Even though the committee expressly made a rule forbidding this the last time it happened, it has happened again: two books shared the Booker Prize this year.

Girl, Woman, Other, by Bernardine Evaristo

This book is a symphony, or a patchwork quilt, or an epic poem, or a kaleidoscope, of the many different lives and identities of black British women. There are lesbians and straight women, cisgender and transgender, women who embrace their African ancestry and women who try to pass. They are bankers, artists, housewives, and students of life, and they are all interconnected. An eye-opener for this white woman, a reminder of how different and yet how alike we all are.

This was the pithy review I posted on Goodreads. My views on The Testaments, by Margaret Atwood, are somewhat more conflicted, and require a longer post. 

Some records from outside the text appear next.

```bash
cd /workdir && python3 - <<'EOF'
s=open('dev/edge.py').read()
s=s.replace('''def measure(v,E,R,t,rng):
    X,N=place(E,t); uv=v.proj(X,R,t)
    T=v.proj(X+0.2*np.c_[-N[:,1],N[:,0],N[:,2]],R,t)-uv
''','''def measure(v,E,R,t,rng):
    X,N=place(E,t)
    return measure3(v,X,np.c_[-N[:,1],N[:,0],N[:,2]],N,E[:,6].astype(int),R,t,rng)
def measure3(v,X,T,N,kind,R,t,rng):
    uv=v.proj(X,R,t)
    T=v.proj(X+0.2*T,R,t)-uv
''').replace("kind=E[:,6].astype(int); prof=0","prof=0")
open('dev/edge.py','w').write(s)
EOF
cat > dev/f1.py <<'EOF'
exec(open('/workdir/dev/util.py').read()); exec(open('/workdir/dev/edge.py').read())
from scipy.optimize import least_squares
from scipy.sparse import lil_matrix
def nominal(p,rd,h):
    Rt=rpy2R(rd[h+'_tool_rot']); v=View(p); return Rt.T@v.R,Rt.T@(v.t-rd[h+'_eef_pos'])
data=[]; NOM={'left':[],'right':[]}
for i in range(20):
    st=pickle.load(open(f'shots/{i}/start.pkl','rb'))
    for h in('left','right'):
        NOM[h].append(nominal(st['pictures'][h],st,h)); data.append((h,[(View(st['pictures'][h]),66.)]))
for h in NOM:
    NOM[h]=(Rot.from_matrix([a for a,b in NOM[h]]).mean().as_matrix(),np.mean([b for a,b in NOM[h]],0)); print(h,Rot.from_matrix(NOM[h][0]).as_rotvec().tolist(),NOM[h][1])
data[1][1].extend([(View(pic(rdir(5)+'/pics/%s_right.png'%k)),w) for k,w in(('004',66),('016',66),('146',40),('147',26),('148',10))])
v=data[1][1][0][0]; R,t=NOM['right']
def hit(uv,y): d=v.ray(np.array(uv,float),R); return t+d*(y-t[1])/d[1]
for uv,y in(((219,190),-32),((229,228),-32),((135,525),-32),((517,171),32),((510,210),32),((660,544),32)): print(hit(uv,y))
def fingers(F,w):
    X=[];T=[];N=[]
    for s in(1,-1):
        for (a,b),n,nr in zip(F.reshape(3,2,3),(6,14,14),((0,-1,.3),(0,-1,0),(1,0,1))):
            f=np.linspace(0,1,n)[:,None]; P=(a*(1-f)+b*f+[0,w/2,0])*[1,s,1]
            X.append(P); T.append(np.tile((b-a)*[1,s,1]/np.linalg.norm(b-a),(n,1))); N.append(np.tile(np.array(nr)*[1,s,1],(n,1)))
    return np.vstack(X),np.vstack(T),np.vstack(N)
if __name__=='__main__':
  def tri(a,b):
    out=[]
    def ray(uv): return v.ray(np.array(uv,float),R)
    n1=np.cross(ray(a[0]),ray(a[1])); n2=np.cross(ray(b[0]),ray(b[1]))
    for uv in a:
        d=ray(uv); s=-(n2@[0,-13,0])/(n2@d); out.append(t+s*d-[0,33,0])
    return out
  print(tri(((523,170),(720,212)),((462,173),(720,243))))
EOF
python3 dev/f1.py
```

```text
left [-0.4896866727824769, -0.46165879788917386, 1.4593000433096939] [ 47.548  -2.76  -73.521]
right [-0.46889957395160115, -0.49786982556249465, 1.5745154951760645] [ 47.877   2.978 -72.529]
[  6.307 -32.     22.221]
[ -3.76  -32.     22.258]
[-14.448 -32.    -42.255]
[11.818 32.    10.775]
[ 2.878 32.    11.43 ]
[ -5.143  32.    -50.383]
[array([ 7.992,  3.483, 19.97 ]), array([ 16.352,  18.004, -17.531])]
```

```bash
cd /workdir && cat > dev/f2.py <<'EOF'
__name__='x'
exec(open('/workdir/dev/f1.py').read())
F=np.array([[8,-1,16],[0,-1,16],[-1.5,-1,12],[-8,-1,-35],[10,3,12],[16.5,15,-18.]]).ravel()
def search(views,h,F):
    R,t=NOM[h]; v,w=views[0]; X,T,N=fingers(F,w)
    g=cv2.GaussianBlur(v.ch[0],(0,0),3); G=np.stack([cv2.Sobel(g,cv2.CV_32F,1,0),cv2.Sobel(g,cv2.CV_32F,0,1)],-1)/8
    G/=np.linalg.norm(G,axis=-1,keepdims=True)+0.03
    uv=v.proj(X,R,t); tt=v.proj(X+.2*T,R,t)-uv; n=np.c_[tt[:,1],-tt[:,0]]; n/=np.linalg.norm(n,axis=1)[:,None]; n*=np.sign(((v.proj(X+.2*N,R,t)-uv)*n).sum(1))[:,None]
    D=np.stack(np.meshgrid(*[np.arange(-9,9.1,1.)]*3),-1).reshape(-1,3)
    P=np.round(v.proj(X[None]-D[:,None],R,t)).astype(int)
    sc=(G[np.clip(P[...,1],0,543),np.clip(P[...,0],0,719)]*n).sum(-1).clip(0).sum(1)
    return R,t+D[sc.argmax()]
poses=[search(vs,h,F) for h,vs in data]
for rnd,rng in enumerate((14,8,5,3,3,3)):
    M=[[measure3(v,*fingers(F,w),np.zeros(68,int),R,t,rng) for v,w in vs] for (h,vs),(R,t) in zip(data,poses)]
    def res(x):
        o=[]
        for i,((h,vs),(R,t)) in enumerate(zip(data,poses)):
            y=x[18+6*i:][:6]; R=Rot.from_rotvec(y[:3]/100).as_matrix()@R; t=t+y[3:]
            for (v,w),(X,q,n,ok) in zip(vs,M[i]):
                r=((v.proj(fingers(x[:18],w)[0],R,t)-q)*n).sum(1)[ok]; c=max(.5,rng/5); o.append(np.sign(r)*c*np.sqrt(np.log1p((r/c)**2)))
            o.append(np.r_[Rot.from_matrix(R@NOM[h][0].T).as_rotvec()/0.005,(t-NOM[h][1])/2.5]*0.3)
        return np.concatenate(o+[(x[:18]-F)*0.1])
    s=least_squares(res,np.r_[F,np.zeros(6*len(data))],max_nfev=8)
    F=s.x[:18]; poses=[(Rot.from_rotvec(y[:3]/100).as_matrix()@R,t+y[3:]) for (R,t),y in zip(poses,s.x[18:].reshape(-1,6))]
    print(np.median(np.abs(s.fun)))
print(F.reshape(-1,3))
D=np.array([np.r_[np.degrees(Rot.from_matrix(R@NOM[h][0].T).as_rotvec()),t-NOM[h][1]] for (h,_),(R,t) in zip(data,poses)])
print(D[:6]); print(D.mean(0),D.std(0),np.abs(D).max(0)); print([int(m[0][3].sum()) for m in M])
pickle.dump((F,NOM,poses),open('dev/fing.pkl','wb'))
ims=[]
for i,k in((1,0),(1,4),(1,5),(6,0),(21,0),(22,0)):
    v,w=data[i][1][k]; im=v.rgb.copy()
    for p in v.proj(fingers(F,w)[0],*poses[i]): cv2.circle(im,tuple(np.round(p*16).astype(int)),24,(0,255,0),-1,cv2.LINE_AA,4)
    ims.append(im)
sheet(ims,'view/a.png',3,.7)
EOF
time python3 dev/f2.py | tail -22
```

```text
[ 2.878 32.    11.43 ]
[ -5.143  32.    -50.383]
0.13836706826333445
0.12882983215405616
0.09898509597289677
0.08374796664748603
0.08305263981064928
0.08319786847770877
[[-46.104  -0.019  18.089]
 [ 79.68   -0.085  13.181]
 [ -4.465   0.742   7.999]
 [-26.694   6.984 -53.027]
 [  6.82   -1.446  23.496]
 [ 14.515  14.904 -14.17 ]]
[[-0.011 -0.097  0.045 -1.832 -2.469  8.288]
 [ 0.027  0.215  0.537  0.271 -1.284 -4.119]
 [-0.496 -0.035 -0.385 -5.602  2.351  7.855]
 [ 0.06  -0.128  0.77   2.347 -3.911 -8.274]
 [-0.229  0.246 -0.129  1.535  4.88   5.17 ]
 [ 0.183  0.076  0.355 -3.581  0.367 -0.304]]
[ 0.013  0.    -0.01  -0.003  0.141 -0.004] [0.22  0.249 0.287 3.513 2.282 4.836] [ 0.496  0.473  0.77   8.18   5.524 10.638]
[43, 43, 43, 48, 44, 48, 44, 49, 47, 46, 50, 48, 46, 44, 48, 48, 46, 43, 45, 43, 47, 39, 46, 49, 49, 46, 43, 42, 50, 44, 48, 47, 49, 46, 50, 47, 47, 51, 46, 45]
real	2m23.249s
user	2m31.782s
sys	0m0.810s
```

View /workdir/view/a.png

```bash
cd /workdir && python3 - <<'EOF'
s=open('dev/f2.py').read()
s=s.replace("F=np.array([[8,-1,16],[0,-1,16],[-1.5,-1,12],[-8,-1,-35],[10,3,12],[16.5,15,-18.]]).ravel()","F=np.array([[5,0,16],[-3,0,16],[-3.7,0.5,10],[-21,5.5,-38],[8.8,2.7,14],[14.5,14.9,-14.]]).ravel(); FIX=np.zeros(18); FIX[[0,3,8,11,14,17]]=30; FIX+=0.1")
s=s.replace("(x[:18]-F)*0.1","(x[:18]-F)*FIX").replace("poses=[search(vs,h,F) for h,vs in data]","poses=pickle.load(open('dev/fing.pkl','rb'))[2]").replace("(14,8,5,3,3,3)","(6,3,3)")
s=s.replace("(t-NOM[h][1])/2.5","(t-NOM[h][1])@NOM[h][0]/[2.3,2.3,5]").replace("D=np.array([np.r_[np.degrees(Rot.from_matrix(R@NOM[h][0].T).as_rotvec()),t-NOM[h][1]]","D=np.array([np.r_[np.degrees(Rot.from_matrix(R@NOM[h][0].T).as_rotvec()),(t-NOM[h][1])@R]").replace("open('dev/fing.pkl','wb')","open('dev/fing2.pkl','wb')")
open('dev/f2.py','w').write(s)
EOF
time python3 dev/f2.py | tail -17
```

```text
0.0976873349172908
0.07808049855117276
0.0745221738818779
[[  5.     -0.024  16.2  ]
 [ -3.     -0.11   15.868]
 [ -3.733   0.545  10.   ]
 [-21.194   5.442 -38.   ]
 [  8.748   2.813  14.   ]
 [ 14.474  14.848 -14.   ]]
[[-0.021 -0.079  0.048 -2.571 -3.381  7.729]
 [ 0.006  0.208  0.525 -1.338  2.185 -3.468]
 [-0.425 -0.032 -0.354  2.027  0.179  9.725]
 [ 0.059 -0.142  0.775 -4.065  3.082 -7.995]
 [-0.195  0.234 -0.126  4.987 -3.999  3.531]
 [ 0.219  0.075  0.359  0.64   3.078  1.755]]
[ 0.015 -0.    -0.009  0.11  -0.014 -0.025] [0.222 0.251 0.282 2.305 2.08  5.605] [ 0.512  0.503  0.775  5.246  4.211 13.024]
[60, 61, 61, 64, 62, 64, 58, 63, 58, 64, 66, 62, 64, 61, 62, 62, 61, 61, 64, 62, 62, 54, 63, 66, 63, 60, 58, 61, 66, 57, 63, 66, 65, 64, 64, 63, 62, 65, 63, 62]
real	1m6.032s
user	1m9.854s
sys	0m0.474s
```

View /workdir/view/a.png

The Handmaid's Tale is a classic of speculative fiction, a must-read, a book I have taught to high-schoolers. It's not just a chillingly plausible story about how a right-wing religious group takes over the government and steals women's rights to do or own anything, down to their names. It's also a carefully constructed dystopian world in the not-too-distant future, that has inspired a hit TV show (which I can't watch, because it will necessarily deviate from the book, and that will just annoy me). On top of all that, it's full of clever word play, and includes two characters who play Scrabble. 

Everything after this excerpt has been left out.